Grassurfing: Picnicking Prison

Surreal image of Stonehenge
 partly made up of picnic items

There is a tendency for the police to smear legitimate harmless events by prefixing them with the word "illegal" and a buzzword instead of their proper term. Hence country picnics become grassurfing and meeting friends in a car park become's car-cruising. Which results in something along the lines of:

“Illegal grassurfers have been active in local fields again.
Illegal sandwiches have been consumed in an illegal manner,
without event licences, insurance, or protection fees.
We're not trying to stop people enjoying themselves.”*
*This is not a real quote. Yet.

This was originally written in January. Since then, the police have declared the South West a no-go area for "raves", illustrated by pictures of Druids worshipping the sunrise at Avebury, or a dozen people getting arrested for having a picnic with the landowner's permission near Glastonbury.

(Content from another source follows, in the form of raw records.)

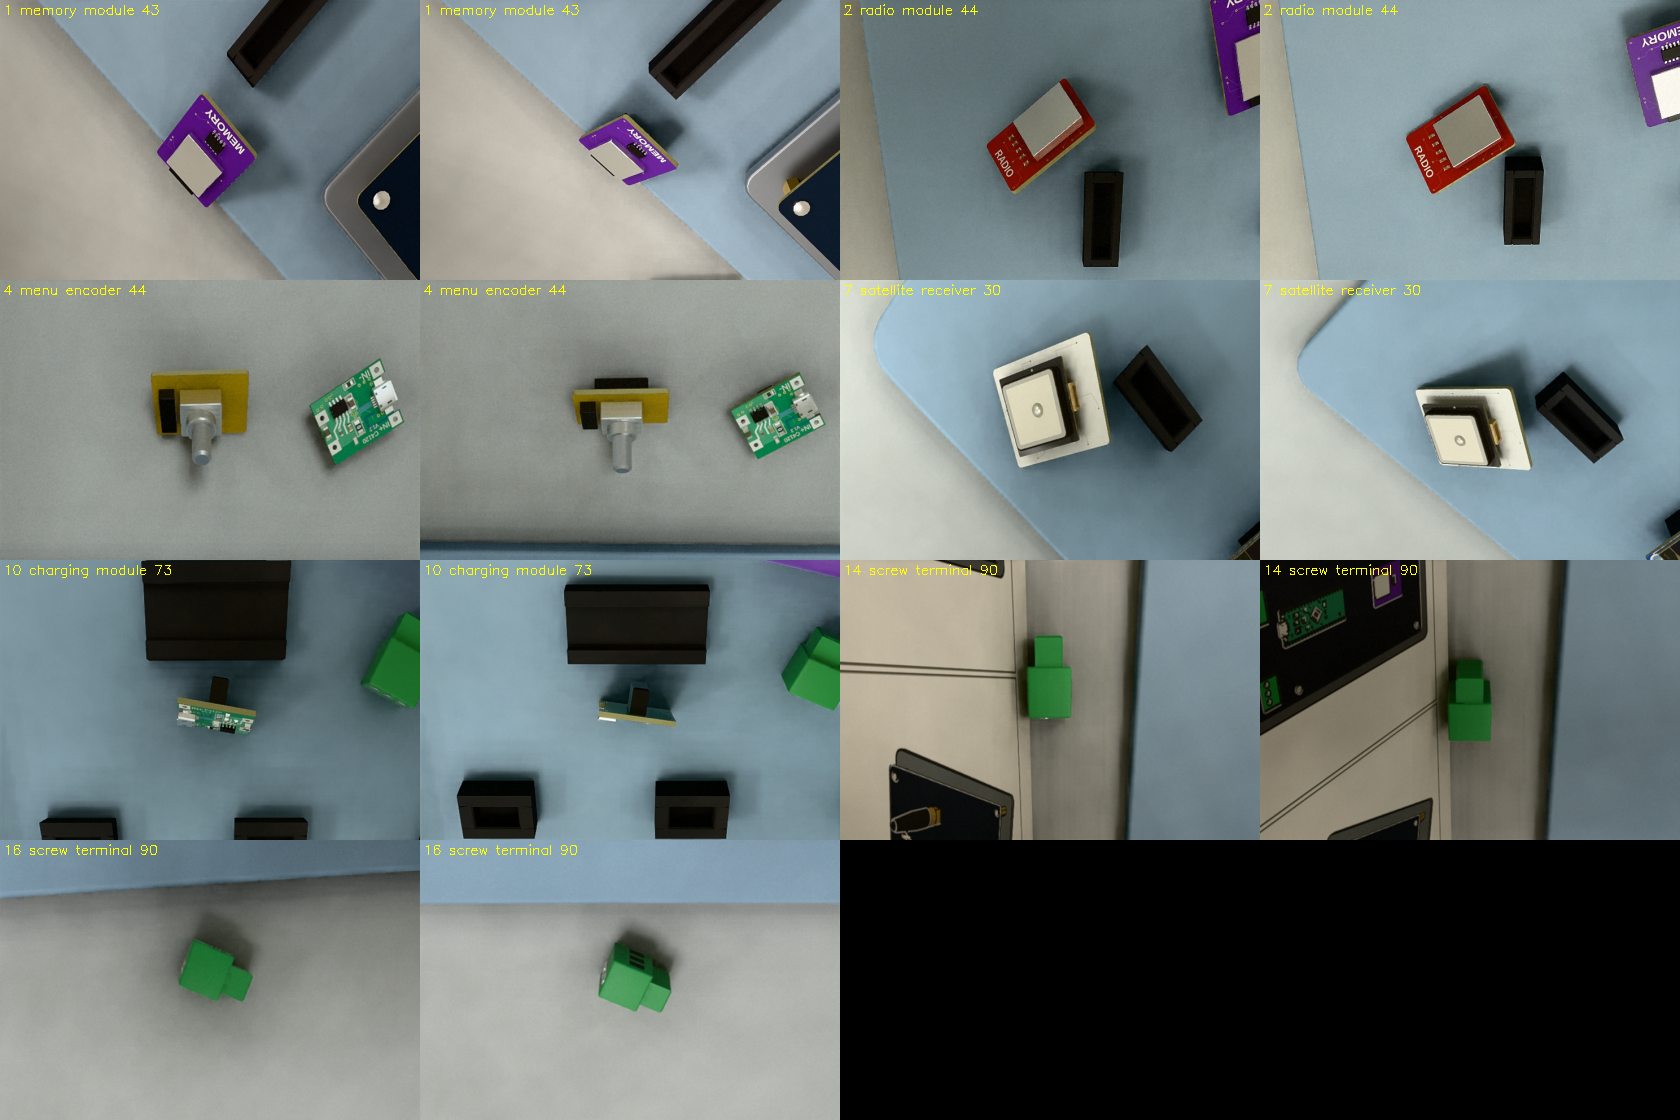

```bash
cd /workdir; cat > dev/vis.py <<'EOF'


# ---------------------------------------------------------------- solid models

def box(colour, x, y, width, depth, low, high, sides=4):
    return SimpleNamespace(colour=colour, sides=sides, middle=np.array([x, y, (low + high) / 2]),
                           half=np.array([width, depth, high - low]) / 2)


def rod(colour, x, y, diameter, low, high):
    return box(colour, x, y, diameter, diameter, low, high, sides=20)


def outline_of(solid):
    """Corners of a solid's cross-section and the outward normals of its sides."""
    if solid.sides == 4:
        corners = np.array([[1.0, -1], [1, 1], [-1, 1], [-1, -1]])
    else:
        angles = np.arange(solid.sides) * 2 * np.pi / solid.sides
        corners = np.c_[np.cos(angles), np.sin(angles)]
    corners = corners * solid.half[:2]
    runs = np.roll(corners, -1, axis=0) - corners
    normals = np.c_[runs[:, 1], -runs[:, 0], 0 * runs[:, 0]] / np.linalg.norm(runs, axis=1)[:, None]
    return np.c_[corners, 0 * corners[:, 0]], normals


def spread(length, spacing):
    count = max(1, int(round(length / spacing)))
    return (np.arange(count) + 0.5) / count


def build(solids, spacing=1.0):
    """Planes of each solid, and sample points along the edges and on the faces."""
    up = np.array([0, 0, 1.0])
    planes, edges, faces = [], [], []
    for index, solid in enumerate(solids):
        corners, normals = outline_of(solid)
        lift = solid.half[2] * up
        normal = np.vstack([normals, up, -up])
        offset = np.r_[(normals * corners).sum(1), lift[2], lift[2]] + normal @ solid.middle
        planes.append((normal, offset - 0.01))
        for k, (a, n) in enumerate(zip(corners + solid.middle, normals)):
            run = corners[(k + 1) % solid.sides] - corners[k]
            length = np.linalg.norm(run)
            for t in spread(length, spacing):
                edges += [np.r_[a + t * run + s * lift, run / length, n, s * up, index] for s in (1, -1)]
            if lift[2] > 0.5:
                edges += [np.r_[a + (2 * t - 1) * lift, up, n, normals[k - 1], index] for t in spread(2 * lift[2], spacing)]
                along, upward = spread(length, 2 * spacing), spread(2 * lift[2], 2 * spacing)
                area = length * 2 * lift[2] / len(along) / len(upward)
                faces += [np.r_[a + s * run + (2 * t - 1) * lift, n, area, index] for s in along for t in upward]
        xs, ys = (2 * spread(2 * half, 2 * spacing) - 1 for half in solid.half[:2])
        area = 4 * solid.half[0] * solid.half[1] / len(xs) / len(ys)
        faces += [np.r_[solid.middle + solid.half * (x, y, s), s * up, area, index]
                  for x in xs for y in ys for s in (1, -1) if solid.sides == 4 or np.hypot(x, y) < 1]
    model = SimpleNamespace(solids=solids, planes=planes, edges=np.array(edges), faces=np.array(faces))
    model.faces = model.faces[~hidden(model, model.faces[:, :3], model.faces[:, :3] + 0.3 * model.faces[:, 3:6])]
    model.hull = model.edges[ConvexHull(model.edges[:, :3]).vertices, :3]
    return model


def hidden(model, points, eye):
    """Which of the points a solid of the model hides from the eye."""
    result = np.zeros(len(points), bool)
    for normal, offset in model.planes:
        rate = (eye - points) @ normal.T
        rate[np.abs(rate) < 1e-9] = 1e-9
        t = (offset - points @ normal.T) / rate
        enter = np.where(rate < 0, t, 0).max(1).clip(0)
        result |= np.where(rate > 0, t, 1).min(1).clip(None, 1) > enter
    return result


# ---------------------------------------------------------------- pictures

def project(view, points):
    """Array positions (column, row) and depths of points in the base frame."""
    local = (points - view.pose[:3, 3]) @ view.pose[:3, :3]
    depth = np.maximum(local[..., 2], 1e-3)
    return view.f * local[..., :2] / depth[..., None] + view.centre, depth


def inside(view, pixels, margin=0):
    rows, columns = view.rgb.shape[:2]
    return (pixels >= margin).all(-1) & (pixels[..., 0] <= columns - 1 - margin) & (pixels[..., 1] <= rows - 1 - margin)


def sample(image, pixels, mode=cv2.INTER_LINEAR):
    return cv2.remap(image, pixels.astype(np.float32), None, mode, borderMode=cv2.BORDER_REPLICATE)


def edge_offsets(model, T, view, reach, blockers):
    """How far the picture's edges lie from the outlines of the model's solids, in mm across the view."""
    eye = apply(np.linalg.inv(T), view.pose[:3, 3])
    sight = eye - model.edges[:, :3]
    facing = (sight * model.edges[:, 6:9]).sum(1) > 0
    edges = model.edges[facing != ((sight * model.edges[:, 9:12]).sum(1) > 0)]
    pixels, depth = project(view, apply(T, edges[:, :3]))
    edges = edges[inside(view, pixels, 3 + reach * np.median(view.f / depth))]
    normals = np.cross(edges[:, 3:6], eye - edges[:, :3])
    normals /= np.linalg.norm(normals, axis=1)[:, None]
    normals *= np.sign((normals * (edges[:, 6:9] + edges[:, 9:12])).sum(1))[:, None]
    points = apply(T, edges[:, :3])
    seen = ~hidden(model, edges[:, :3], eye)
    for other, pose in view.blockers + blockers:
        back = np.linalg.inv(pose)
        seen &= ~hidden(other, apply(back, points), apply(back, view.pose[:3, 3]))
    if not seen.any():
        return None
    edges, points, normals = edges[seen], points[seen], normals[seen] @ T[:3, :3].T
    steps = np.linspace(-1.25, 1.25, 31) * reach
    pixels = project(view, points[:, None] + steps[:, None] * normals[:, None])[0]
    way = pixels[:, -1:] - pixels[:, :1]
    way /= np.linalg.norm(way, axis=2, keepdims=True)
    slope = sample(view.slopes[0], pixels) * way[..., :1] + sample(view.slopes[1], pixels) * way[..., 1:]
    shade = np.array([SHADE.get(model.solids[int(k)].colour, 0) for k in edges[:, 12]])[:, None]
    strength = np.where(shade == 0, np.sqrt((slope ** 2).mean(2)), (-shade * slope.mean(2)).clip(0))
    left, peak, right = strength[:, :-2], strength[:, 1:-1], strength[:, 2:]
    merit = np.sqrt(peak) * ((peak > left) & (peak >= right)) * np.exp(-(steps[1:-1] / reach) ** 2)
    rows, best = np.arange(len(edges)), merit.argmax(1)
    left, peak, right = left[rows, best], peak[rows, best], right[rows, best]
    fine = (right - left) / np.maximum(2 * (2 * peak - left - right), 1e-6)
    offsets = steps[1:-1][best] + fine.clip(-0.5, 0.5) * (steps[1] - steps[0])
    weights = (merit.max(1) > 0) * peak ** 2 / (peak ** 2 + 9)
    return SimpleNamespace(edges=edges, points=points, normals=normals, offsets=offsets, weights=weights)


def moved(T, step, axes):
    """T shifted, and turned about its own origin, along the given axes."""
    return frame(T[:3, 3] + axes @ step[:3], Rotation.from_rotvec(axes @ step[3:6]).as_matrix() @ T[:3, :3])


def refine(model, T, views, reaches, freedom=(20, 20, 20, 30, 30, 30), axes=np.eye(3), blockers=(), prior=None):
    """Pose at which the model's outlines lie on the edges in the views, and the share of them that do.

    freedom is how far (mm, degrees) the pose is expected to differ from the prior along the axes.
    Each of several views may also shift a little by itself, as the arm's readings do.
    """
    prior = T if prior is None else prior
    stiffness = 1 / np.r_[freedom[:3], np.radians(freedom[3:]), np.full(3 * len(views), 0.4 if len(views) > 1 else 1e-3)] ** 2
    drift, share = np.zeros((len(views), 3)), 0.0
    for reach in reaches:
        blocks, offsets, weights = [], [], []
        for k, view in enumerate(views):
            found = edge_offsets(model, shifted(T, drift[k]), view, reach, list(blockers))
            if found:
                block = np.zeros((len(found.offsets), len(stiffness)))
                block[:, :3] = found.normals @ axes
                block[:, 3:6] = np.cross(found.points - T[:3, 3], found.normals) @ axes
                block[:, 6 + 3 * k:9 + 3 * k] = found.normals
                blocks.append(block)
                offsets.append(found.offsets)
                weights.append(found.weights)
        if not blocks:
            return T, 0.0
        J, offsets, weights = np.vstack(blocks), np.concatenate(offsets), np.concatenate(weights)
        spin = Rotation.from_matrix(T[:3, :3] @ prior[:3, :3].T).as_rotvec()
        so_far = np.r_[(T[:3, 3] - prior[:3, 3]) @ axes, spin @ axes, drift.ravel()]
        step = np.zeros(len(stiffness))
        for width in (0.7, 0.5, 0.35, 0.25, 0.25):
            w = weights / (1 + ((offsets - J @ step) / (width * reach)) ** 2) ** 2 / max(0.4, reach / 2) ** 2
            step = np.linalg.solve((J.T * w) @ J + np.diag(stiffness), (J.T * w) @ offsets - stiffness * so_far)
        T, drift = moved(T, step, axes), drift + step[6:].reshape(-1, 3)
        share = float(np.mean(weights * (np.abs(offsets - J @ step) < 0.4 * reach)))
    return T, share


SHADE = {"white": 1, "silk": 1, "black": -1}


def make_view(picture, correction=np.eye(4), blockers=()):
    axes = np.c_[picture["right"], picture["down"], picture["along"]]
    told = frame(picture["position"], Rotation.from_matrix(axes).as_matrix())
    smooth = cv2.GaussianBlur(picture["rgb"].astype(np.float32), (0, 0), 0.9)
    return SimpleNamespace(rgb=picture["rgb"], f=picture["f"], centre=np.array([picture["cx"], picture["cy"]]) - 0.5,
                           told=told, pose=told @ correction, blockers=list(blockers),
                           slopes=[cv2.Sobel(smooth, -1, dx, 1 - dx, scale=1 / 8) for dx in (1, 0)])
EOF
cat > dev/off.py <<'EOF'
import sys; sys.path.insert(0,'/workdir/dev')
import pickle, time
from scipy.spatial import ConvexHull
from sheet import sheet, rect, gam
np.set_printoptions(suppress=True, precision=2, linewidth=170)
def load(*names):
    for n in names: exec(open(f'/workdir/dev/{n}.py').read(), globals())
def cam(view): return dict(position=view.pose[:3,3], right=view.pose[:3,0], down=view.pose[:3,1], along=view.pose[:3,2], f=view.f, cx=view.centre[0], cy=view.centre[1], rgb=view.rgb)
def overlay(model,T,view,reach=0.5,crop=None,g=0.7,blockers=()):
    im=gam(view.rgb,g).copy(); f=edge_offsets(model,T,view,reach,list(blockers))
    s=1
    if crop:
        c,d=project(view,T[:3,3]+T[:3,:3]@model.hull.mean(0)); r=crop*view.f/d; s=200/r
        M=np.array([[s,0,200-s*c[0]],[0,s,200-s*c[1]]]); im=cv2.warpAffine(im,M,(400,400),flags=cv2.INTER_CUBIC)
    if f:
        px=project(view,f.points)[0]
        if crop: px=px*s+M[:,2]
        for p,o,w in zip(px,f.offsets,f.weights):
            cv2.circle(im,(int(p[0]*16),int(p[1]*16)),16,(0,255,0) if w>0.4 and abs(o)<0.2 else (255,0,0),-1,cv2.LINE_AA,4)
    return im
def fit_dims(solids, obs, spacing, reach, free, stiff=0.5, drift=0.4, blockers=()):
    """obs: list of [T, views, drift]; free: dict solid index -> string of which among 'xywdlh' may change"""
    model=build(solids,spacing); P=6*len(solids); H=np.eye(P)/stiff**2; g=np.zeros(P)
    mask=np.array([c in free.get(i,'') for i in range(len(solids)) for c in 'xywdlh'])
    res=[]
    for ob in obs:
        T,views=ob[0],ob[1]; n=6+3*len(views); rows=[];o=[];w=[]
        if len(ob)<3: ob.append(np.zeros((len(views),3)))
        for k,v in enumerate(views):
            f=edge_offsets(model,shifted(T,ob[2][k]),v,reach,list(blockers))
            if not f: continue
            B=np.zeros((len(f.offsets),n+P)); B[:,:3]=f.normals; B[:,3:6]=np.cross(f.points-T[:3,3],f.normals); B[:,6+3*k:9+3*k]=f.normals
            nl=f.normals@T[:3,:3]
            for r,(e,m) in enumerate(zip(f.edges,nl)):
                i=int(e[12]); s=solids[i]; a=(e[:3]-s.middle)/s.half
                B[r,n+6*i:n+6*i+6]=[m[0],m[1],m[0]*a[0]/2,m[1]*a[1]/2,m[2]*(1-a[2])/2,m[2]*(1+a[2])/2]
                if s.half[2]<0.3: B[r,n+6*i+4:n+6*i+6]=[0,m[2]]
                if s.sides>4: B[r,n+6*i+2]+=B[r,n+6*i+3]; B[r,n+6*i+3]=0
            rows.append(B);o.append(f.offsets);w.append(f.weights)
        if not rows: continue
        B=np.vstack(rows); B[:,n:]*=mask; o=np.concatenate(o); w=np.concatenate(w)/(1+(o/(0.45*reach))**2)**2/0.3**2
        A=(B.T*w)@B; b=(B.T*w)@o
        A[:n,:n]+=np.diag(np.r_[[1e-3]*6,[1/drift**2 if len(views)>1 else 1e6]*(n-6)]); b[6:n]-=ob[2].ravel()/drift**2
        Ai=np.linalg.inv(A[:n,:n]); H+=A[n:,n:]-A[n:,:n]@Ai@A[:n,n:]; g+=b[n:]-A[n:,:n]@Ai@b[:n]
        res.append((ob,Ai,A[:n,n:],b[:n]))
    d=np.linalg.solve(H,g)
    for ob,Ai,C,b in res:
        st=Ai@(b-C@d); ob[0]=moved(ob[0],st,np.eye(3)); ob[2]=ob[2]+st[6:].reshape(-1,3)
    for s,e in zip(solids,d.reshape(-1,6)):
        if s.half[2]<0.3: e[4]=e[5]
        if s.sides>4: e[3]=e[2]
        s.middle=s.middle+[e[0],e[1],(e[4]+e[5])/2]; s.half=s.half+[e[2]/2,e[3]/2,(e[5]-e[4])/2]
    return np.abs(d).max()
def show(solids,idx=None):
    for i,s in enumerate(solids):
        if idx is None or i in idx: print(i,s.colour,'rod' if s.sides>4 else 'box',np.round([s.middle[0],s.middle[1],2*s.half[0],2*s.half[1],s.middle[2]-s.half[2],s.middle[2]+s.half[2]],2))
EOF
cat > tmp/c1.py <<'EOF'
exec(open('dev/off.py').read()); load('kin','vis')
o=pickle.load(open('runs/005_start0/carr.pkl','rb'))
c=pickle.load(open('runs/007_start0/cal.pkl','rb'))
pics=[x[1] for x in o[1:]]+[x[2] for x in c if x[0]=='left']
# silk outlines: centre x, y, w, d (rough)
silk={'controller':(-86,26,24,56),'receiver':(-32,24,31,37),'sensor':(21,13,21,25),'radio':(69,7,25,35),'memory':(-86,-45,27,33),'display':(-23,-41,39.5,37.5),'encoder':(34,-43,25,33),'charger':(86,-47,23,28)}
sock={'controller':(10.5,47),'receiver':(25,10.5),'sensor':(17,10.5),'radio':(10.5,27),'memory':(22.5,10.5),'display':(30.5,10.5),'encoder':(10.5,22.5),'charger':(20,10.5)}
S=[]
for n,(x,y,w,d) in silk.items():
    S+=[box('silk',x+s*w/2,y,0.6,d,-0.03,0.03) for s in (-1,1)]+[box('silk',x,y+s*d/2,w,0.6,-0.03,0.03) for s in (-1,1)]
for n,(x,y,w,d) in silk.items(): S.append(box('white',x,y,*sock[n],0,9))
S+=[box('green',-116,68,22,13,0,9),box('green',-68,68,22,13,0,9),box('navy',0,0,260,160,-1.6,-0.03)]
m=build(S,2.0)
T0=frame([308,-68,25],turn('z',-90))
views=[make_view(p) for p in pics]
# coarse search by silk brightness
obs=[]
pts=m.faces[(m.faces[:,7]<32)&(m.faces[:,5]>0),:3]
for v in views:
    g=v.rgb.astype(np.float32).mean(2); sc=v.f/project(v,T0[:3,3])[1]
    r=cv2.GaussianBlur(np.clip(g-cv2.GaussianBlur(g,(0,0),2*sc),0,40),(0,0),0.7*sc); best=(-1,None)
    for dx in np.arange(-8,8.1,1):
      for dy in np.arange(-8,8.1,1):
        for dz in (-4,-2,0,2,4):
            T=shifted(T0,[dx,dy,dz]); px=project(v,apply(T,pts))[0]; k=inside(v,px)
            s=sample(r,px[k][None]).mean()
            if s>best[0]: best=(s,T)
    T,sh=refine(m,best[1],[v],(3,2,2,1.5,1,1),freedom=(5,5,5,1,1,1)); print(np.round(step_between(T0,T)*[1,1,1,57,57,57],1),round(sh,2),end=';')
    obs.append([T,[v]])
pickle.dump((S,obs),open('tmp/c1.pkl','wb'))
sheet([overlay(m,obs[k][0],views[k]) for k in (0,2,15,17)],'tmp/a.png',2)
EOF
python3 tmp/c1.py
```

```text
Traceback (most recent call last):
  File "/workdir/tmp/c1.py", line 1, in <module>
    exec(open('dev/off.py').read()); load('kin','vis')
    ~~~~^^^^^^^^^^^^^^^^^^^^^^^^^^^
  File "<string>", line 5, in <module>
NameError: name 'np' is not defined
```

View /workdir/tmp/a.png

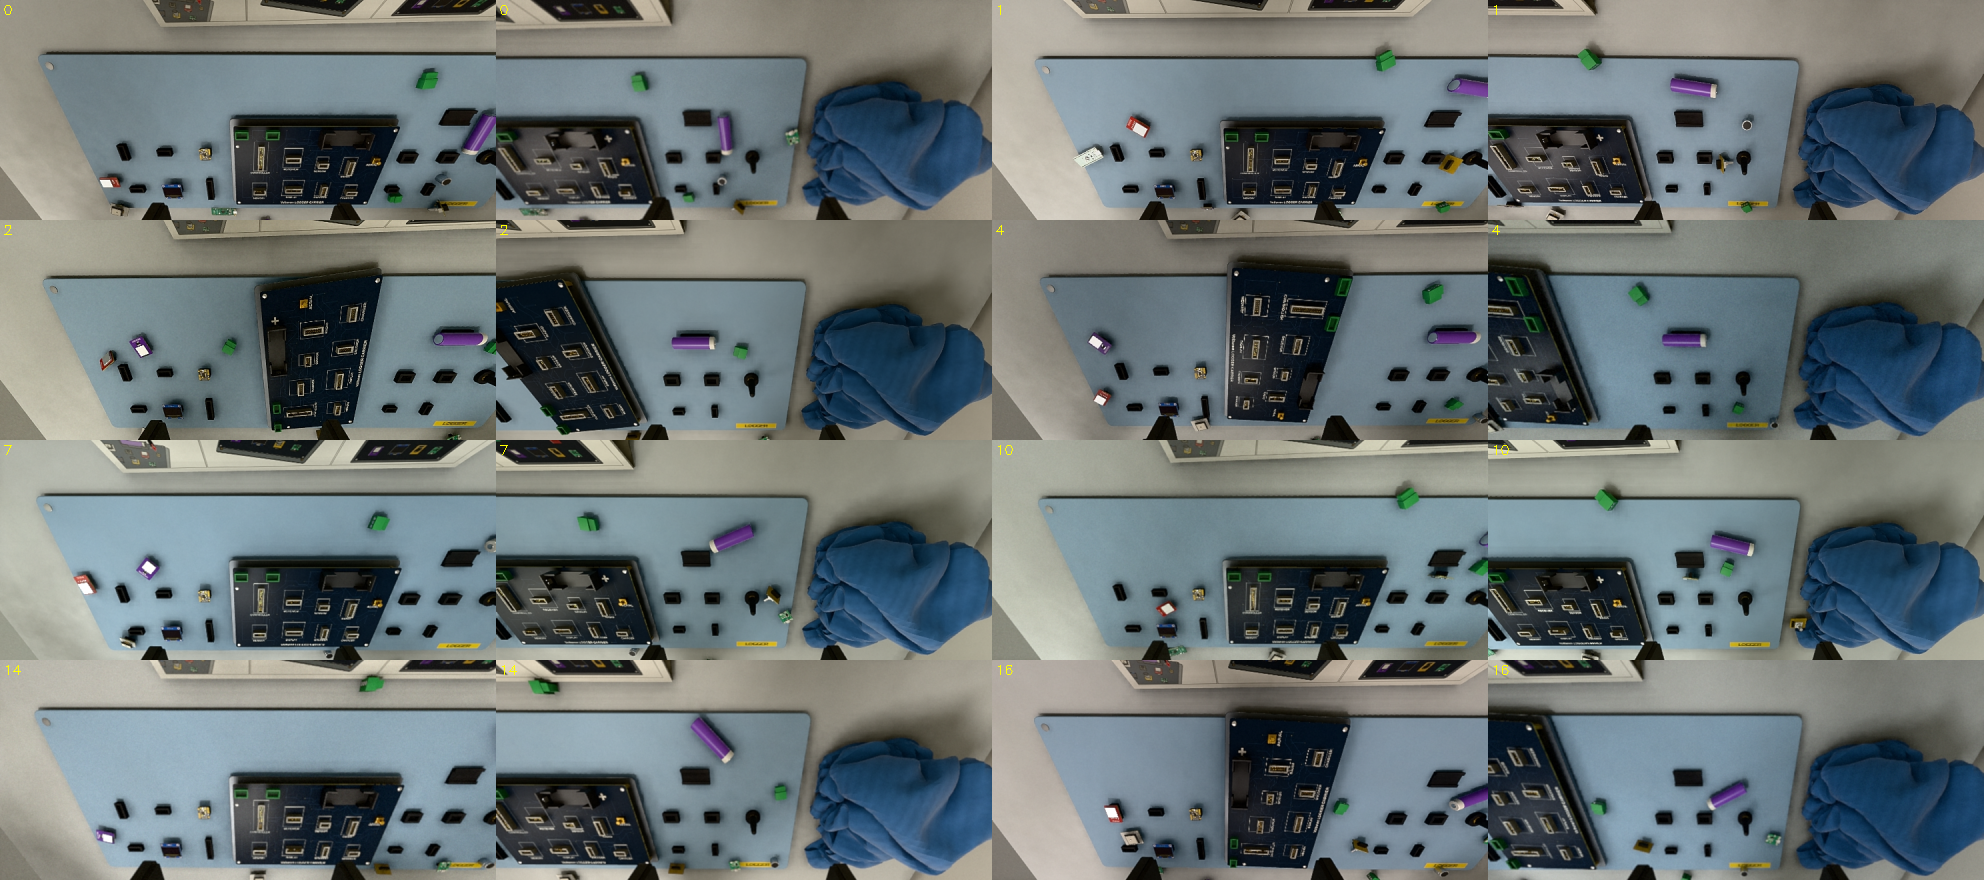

The police of course will be doubtless too busy to muck around like this, so what are they actually doing in spring? Last year they were painting double yellow lines around the country lanes of Avebury so they can tow picnicker's cars, then blame them for causing congestion. (Then fine them, then charge a towing fee, then fine them again.)

All this distracts attention from their inability to tackle local crime, or indeed any crime, which is what they're there for, which they seem to have forgotten: Not fining parked drivers for drinking water or holding apples, not breaking up democratic meetings, not using the anti-harassment laws to harass people.